This historic building, a stone’s throw from “malfunction junction” (the intersection of Route 9 and Coastal Highway at Five Points), was once a school in the heart of a vibrant African American community called Belltown. The Nassau School was one of more than 80 schools built specifically for African American children in the early 1920s and funded by Pierre DuPont. The school had no running water or electricity. Warmth was provided by a coal stove and the only light was from the windows and kerosene lamps.
The community dates back to the mid-1800s and was named “Belltown” for Jacob “Jigger” Bell, the free black man who owned the land on which it was built. African Americans established their own self-supporting town because racial segregation excluded them from living in white communities.
By the time the Nassau School was built, the surrounding area was mainly orchards (apples and peaches). Residents worked on the nearby farms or walked into Lewes to work. Many raised vegetables, chickens and pigs in their yards for their own use and to supplement their income.

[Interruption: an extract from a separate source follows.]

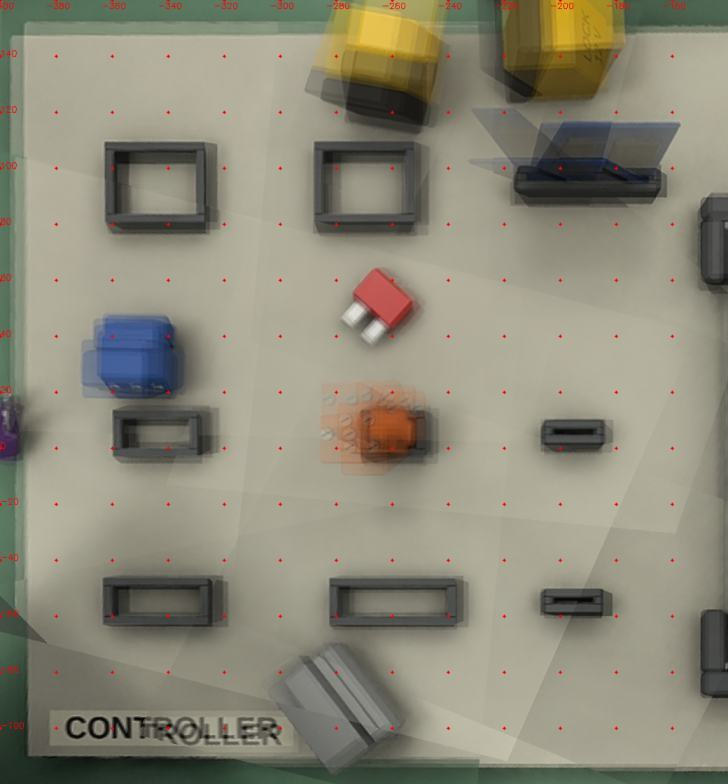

On Sundays, they worshipped together. Across Route 9 from the Nassau School is the church that served the Belltown community. The current church was built in 1946, but there has been a church there since 1873. A marker on the building documents its history.
There are still some houses that date back to the days when Belltown was a thriving community, but most descendants of the original families have moved or passed away. Still, the Nassau School is a reminder of the Belltown community.